Here’s How We’ll Get to a World Filled With Driverless Cars
1.2 million people die in car accidents every year, and 50,000 are maimed. We could save almost all of those lives. Millions of people waste billions of hours commuting . Now they can work, watch Netflix, or read a book. Robot cars would let us get rid of parking lots and traffic jams.
Blind people, the elderly, and people too young to drive would be able move around freely without a human driver. The savings in lives, dollars, and productivity is incalculable. Machines don’t get drunk, tired, or distracted. They follow traffic laws exactly. These are things that everybody wants, with far-reach implications — the hundred billion-dollar question is, how long is it going to take us to get there?
A World of Driverless Cars
Google describes the project in a recent blog update like this:“Ever since we started the Google self-driving car project, we’ve been working toward the goal of vehicles that can shoulder the entire burden of driving. Just imagine: You can take a trip downtown at lunchtime without a 20-minute buffer to find parking. Seniors can keep their freedom even if they can’t keep their car keys. And drunk and distracted driving? History. [...] they will take you where you want to go at the push of a button. And that’s an important step toward improving road safety and transforming mobility for millions of people.”
Autonomous cars have been something of a hot topic in recent years, with Google leading the charge. Google has driven its fleet of experimental robot cars more than 1.1 million kilometers without serious incident, and recently premiered a new low-speed electric prototype to fine-tune city driving - with no steering wheel or brakes whatsoever.
Outside Google, Toyota, Honda, and Ford all have their own self-driving car projects, although none of them are nearly as advanced as Google’s. In fact, several automakers have dismissed the idea of fully autonomous cars out of hand as too challenging, focusing instead on driver assistance features.
Google, for its part, has outlined an aggressive timeline to commercialization, hoping to partner with automakers to release autonomous vehicles, running Google software and manufactured by third parties before the close of the decade. In fact, Google intends these vehicles to hit the market no later than 2018. So what’s standing in the way of that goal?
Technological Challenges
Google’s prototype is really, really good — but it isn’t perfect. Here’s how the car works now:
The primary sense organ of the robot is a spinning LIDAR turret on the roof of the car. The LIDAR turret paints the world around the car with an infrared laser beam at very high speed. By recording the position and intensity of laser light reflected back, a simple machine vision algorithm can quickly compute a three-dimensional map of the objects around the car many times a second, allowing it to identify objects like cars, pedestrians, sidewalks, and traffic cones.

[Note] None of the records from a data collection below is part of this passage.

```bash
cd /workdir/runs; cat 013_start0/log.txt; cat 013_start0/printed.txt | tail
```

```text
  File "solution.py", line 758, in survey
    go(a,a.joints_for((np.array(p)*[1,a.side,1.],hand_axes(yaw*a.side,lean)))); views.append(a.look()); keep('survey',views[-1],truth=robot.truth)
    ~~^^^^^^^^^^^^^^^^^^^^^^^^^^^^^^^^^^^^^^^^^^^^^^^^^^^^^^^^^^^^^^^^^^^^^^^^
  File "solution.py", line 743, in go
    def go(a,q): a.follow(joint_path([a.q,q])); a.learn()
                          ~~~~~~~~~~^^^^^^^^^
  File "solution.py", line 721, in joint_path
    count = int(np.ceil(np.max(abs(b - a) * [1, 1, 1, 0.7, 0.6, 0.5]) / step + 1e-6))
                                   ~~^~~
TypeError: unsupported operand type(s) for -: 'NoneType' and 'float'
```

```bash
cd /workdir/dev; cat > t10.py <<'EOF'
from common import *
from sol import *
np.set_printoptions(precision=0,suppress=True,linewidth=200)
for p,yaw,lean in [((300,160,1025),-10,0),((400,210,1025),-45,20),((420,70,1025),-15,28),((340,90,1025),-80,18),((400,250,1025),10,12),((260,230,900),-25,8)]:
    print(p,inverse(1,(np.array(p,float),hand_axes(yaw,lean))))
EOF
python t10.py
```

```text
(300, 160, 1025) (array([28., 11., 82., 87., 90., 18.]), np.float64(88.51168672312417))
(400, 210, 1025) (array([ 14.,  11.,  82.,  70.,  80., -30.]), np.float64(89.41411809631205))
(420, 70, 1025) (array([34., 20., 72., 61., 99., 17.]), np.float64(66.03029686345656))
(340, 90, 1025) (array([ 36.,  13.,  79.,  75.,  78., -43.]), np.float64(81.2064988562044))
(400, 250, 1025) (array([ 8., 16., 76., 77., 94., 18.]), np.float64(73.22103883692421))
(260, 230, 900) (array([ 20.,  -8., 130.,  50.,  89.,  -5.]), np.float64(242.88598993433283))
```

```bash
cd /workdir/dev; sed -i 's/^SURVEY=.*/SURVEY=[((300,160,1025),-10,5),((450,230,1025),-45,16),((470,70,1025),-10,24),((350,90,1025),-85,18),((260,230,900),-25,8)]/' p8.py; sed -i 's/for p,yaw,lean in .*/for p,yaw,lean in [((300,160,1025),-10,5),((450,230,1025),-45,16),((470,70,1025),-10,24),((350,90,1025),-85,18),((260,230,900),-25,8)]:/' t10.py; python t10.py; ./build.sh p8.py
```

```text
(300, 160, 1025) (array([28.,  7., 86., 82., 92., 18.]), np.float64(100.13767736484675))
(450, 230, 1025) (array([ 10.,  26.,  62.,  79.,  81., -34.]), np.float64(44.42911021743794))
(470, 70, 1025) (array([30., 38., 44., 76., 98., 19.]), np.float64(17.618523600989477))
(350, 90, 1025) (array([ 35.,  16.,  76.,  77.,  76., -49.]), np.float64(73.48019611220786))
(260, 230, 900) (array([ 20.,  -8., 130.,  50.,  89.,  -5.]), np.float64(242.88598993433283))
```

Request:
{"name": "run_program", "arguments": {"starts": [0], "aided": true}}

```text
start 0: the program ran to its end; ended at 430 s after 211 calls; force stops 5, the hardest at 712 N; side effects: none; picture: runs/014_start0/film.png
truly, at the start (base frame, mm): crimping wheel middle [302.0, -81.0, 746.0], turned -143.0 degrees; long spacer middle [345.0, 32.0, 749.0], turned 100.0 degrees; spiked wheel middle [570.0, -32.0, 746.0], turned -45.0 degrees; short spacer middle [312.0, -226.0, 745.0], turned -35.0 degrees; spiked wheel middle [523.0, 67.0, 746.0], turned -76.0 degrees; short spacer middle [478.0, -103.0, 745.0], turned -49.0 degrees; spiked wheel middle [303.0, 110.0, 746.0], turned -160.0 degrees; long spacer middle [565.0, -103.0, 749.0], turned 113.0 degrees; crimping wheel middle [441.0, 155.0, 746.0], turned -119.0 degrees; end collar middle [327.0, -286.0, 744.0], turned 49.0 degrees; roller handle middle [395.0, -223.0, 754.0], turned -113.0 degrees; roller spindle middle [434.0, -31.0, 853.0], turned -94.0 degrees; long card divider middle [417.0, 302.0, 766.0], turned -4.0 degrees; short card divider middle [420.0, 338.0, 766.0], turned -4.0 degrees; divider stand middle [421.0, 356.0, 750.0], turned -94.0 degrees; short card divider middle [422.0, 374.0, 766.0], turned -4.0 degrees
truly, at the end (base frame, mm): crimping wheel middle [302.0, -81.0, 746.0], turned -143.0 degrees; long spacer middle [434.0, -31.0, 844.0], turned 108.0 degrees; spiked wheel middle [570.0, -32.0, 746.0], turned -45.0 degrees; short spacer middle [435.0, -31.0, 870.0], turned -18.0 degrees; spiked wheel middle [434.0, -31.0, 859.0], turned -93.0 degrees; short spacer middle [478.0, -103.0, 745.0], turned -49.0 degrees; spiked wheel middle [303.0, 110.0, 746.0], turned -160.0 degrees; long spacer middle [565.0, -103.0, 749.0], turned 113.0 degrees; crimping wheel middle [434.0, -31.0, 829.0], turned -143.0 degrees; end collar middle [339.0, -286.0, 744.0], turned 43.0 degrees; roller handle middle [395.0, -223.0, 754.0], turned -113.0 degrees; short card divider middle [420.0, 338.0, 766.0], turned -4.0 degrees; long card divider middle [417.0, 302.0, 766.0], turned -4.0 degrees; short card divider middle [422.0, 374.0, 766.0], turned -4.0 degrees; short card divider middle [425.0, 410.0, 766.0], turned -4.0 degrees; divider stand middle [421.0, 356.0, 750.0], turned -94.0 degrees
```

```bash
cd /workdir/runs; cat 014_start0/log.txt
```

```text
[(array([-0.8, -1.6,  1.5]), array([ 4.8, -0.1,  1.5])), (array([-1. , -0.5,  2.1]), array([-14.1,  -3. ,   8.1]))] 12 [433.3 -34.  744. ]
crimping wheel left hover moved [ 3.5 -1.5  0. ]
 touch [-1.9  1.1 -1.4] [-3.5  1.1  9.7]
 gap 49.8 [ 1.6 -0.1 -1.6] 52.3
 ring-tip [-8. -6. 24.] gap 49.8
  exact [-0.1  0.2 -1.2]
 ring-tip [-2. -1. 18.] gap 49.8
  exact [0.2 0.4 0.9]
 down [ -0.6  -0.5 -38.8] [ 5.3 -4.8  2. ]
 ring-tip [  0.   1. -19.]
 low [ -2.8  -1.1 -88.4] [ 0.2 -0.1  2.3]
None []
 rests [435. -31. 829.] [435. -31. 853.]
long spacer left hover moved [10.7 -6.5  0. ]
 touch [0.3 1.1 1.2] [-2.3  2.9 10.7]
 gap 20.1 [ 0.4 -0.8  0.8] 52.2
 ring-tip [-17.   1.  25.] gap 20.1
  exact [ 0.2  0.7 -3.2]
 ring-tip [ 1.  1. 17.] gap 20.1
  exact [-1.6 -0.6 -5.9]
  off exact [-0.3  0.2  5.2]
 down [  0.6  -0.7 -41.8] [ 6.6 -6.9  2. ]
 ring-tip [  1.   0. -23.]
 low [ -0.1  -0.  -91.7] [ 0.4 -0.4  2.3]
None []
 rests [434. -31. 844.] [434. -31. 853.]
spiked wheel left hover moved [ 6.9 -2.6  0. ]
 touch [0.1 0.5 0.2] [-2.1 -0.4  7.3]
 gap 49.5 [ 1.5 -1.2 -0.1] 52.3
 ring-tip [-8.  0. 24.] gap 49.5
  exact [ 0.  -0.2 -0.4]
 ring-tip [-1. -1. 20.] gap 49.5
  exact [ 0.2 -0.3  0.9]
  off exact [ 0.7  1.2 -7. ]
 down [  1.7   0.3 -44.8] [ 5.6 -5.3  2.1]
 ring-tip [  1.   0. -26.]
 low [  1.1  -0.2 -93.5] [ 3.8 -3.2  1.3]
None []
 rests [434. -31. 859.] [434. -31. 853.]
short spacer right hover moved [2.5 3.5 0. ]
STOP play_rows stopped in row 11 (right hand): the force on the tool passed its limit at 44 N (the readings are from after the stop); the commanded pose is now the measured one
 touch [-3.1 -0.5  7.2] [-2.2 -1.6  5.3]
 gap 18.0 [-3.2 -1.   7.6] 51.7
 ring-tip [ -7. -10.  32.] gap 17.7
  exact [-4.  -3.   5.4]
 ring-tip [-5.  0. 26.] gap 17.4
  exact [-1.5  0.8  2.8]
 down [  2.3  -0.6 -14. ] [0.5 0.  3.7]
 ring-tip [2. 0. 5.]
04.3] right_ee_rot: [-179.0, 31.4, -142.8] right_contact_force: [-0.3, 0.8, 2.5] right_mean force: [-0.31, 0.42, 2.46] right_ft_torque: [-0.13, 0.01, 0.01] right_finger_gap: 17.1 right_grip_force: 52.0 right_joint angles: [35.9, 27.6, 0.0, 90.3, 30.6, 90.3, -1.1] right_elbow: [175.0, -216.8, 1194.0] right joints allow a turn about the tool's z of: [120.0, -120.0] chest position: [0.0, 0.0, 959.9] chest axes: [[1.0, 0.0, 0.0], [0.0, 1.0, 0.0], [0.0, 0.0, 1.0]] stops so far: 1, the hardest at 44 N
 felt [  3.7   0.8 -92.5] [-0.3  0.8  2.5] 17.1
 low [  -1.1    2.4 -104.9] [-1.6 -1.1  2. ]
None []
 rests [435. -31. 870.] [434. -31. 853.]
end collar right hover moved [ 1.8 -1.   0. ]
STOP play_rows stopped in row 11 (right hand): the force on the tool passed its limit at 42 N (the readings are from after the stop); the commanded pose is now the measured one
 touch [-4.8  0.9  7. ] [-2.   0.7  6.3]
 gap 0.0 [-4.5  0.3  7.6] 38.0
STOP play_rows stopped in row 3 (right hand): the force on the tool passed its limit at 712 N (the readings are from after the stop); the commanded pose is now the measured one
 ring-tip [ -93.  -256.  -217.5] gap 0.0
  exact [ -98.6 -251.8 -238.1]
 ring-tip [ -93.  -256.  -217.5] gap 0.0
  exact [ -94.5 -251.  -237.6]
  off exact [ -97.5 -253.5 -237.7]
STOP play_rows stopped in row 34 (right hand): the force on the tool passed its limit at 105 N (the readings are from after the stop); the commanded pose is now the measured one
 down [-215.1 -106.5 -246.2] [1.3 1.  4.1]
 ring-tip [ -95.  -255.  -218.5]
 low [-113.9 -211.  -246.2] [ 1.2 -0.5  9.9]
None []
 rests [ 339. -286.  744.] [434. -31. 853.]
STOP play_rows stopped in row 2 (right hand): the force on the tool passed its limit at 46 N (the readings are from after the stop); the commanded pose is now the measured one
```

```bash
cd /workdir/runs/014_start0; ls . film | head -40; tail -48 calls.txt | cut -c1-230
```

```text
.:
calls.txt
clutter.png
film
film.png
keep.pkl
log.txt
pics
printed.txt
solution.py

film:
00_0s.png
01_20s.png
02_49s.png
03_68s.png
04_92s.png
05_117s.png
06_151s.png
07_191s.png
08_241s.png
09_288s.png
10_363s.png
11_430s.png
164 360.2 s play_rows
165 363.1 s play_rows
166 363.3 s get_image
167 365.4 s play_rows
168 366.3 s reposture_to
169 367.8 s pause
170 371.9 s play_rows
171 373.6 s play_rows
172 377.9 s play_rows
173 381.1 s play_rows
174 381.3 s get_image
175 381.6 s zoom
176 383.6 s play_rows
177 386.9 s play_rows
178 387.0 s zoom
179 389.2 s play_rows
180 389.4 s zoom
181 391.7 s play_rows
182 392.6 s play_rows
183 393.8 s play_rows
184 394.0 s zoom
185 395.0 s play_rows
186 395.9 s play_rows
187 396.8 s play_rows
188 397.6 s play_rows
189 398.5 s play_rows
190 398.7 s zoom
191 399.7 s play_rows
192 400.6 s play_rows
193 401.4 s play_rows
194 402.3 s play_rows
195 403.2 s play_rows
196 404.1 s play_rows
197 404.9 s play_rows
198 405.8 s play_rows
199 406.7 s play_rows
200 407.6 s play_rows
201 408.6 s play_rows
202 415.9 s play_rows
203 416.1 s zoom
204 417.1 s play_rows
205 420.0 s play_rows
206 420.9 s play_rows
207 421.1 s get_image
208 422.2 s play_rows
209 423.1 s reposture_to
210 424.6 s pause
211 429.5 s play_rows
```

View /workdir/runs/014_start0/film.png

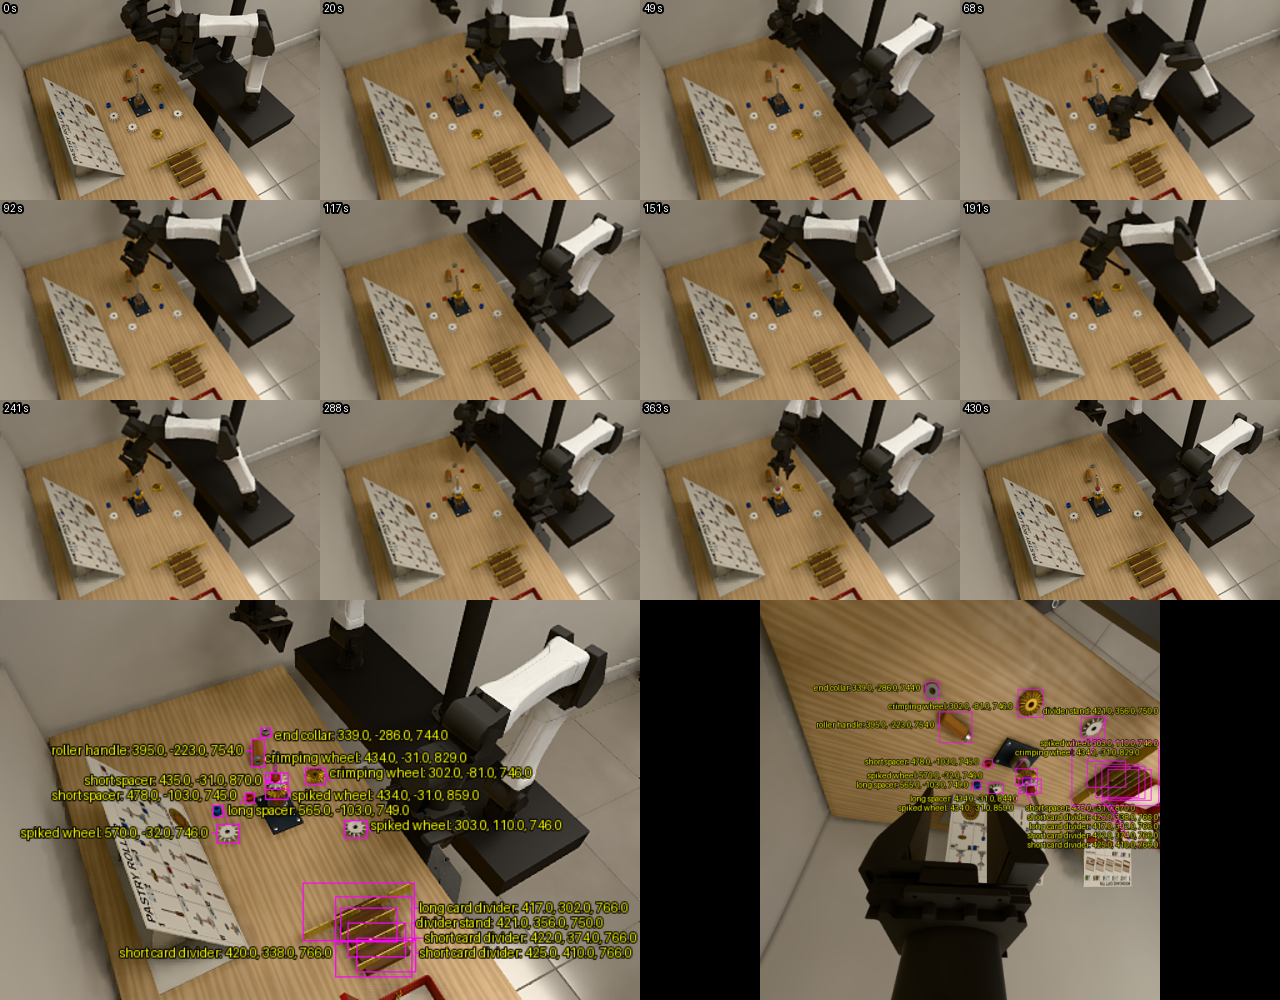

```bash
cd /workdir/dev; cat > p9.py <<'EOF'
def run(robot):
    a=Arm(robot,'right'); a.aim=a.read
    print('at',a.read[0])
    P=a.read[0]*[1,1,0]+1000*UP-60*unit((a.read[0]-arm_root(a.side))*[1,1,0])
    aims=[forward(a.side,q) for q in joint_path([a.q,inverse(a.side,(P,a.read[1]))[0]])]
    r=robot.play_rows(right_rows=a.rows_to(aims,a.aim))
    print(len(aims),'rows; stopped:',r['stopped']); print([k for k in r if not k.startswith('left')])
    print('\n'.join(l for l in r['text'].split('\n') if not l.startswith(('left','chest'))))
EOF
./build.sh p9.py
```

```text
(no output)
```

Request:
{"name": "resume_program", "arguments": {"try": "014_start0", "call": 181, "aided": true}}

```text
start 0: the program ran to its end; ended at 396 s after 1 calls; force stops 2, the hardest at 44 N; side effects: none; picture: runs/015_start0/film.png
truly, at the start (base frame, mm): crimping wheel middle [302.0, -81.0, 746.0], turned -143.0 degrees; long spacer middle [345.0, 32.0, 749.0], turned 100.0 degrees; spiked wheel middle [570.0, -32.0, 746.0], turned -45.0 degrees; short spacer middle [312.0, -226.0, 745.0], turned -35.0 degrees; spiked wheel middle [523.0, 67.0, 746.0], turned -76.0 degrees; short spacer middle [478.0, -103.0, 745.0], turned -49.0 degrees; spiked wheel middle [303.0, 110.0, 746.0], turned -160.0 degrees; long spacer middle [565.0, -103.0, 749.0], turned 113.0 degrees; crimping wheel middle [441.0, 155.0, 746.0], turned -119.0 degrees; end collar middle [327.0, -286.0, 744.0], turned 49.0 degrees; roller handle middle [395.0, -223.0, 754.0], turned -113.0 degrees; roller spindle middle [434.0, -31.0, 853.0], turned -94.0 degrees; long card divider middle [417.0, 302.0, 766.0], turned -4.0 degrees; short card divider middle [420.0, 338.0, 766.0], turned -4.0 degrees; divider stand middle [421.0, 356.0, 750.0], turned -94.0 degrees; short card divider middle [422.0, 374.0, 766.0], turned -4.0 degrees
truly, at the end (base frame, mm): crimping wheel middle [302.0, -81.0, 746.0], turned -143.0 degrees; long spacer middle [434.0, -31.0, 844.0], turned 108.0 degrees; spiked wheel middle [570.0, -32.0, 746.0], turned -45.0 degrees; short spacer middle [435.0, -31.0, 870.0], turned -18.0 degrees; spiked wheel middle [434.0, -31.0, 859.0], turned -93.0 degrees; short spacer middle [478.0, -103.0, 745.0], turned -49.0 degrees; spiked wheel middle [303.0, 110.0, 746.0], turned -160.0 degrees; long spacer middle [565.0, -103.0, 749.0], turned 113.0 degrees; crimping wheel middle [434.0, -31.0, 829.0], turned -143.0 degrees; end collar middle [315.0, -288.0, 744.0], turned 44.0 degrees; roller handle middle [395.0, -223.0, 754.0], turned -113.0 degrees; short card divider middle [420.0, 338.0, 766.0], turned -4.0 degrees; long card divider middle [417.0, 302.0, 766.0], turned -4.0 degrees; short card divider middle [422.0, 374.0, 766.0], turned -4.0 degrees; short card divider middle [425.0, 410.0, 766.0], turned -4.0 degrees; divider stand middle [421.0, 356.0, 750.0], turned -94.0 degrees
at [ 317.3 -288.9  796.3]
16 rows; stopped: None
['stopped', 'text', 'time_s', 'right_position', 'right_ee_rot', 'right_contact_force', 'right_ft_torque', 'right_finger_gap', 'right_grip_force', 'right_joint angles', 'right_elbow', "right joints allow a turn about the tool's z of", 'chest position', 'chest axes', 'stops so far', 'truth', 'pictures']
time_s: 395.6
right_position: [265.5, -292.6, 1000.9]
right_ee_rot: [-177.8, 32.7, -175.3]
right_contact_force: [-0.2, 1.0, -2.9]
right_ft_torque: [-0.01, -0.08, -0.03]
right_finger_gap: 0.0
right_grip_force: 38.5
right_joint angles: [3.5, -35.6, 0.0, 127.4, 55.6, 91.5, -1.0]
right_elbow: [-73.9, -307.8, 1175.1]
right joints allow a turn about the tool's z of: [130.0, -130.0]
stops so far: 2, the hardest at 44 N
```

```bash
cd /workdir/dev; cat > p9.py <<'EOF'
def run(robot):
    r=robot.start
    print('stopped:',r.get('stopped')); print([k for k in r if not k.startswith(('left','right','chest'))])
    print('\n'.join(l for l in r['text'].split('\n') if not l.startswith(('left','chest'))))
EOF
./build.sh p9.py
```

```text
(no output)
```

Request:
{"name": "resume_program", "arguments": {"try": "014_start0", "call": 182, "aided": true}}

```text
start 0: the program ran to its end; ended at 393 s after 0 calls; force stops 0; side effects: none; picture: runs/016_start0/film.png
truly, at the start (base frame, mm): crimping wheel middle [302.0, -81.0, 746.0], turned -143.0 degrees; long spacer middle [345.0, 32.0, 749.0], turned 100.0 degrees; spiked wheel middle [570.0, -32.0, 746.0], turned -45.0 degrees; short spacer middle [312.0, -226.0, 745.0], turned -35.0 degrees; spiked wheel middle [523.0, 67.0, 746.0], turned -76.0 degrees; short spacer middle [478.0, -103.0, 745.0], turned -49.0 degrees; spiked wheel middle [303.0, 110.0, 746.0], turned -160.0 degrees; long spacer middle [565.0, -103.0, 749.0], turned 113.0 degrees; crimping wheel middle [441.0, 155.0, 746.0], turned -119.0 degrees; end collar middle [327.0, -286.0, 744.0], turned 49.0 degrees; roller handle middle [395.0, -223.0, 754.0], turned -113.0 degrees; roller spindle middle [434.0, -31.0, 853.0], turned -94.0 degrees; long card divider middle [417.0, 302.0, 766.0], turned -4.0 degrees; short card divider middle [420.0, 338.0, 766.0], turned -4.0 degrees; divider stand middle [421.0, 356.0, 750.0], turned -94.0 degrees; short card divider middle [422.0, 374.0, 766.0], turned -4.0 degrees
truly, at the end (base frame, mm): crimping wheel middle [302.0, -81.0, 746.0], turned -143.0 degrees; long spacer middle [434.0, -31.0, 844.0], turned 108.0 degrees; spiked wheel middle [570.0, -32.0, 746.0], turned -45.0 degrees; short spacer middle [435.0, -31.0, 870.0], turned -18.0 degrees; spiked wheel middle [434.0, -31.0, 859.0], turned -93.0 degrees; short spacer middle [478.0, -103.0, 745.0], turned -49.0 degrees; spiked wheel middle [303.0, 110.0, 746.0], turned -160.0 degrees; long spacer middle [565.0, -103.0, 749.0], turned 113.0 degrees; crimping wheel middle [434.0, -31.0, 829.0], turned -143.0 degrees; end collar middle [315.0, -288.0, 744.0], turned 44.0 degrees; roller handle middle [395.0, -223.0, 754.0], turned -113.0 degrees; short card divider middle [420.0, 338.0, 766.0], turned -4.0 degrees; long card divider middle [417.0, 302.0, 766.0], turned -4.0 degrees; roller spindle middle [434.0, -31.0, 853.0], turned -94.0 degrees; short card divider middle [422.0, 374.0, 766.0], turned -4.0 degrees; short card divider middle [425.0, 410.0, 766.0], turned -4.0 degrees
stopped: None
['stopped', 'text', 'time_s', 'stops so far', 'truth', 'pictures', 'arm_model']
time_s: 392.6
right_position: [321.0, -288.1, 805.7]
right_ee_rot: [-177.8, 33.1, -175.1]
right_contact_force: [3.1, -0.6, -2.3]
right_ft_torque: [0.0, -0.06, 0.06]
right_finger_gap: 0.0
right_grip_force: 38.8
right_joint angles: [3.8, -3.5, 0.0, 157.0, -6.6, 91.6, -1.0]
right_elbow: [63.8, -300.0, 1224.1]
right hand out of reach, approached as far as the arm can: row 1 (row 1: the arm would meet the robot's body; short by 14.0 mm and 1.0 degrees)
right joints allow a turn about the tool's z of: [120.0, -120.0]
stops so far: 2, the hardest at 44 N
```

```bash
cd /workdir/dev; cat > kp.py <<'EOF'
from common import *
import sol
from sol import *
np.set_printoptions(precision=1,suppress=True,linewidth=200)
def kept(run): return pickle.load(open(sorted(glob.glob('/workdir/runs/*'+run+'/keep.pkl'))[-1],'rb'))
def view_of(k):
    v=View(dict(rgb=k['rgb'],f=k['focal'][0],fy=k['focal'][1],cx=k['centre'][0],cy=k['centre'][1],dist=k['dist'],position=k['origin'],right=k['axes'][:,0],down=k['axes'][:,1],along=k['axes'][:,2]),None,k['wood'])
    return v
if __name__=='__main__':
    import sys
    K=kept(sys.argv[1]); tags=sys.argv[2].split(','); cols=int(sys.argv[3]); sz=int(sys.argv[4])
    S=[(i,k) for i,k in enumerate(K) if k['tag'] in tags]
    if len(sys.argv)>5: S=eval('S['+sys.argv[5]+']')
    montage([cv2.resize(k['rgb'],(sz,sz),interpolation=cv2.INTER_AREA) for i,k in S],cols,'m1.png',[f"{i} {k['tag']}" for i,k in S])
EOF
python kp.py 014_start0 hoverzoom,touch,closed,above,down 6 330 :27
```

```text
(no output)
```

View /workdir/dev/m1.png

The car, as a secondary sense, has a number of cameras that it uses to gather additional information about the world around it (identifying signals from cyclists and other cars, and reading the status of traffic lights and signs). Finally, the car has a GPS, which tells it, to within a few meters’ accuracy, where it is located in space.
None of these senses are good enough, on their own, to direct the car, but by using clever software to fuse these data sources together, the car is able to make intelligent driving decisions. To make the task easier, Google has been using streetview cars with LIDAR turrets on them for years – cars that, along with providing you with weird journeys into the past, have been systematically 3d mapping streets all over the world.
All of this data has been meticulously tagged to let the car’s computer know the positions of traffic lights, and what the speed limits and lane designations are for each road.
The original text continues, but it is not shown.